Little progress has been made in closing racial and ethnic disparities in health care: report

Racial health care disparities persist in every state in the country despite two decades of efforts to improve health outcomes for minorities, according to a new report released Wednesday.

Thereportof the National Academies of Sciences, Engineering, and Medicine found that structural racism and people’s living environments have contributed to poorer health outcomes for minorities.

Wednesday’s 300-page report comes 21 years after the organization’s first.

“When the Institute of Medicine (now called the National Academy of Medicine) announced its milestone Unfair treatment report from 2002, we shed light on the fact that your race can determine the quality of care you receive,” said Victor J. Dzau, president of the National Academy of Medicine, in a statement.

“Twenty years later, it is clear that our nation has not made enough progress. There are still major inequalities inherent in the healthcare system,” Dzau continued. “It is imperative that we achieve health equity for all by committing to pursuing and implementing the goals and actions set out in this new report.”

The report shows that racial and ethnic minorities are significantly less likely to receive primary care. During emergency department visits, minorities experience longer wait times and receive fewer acute triage severity scores. Long-term care facilities that serve minority residents provide fewer clinical services and have lower staffing levels.

In an analysis of diabetes, that report found that non-white patients are less likely to receive newer, more expensive medications and diabetes technology. Black patients with diabetes experience hospitalization rates that are more than 2.5 times higher than those for white patients.

The report offers actions the federal government can take to close gaps in health care.

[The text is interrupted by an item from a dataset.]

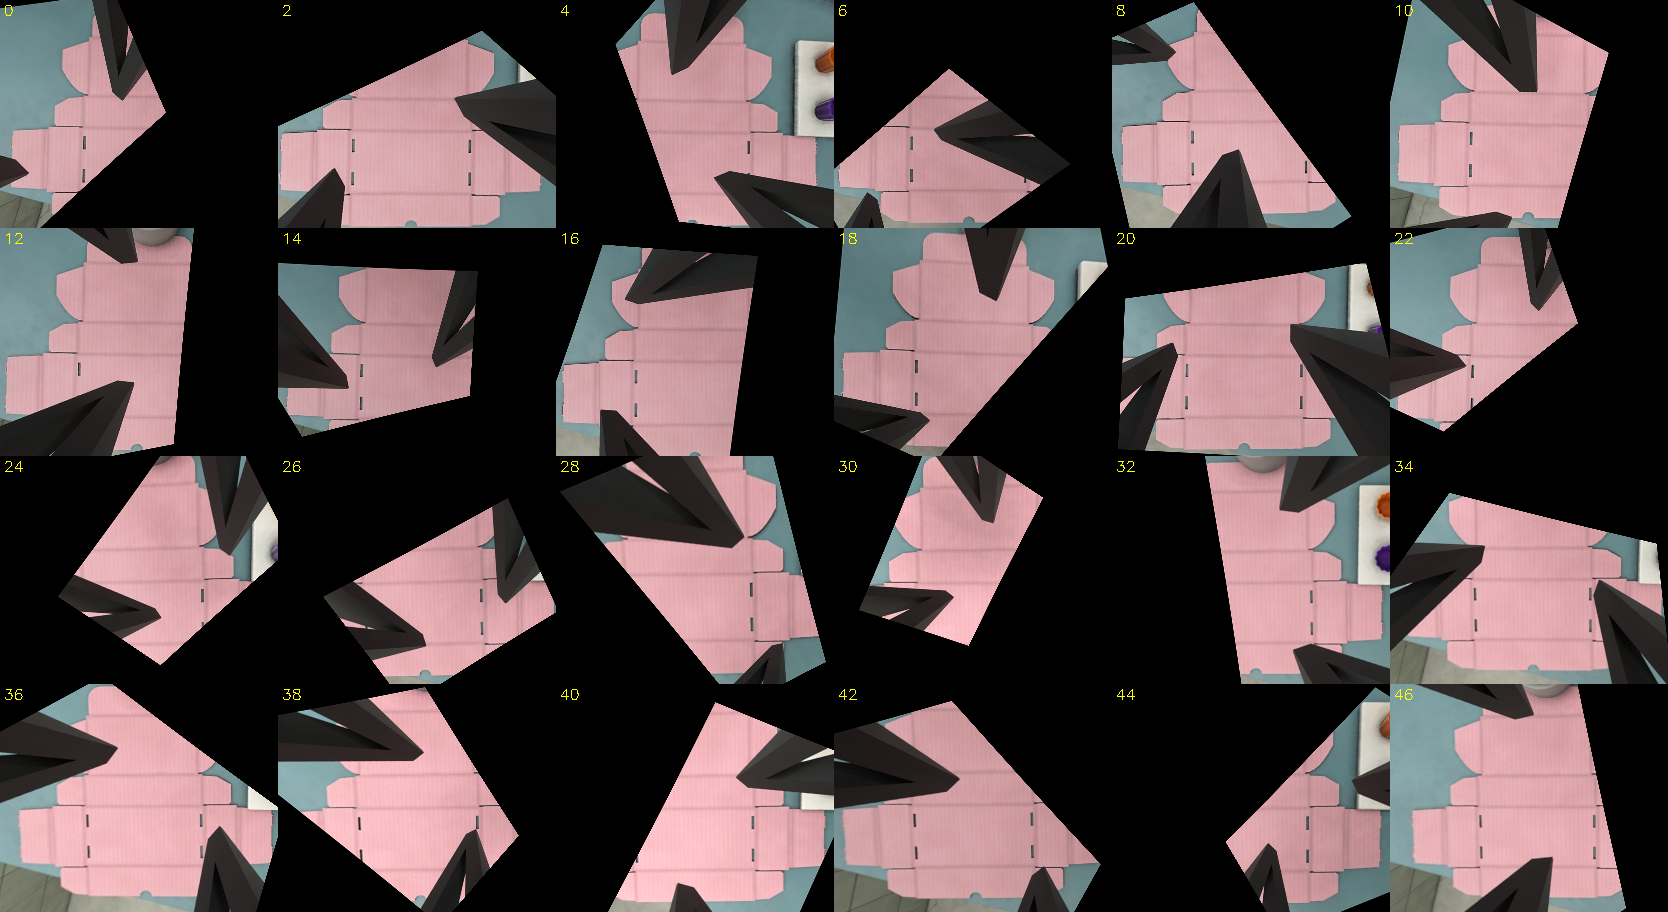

One action is to report data on the disparities. The report calls on the Office of Management and Budget to aggressively enforce requirements for routine collection of data on race, ethnicity, tribal affiliation and language by all federal health care agencies and research programs.

The report also urges the National Institutes of Health and other research funders to expand funding for research aimed at addressing health care disparities, structural racism, and health-related social needs.

The report calls on Congress and the U.S. Department of Health and Human Services to empower the Office for Civil Rights to enforce the Affordable Care Act’s ban on discrimination in health care programs.

And, the report concludes, Congress should chart a path to affordable, comprehensive health insurance for all.

“Eliminating health care disparities is an achievable and achievable goal, and improving the health of individuals in the nation’s most underserved communities improves the quality of care for all,” said Georges C. Benjamin, co-chair of the committee that wrote the report. and executive director of the American Public Health Association. “This is not a zero-sum game; we are all in this together.”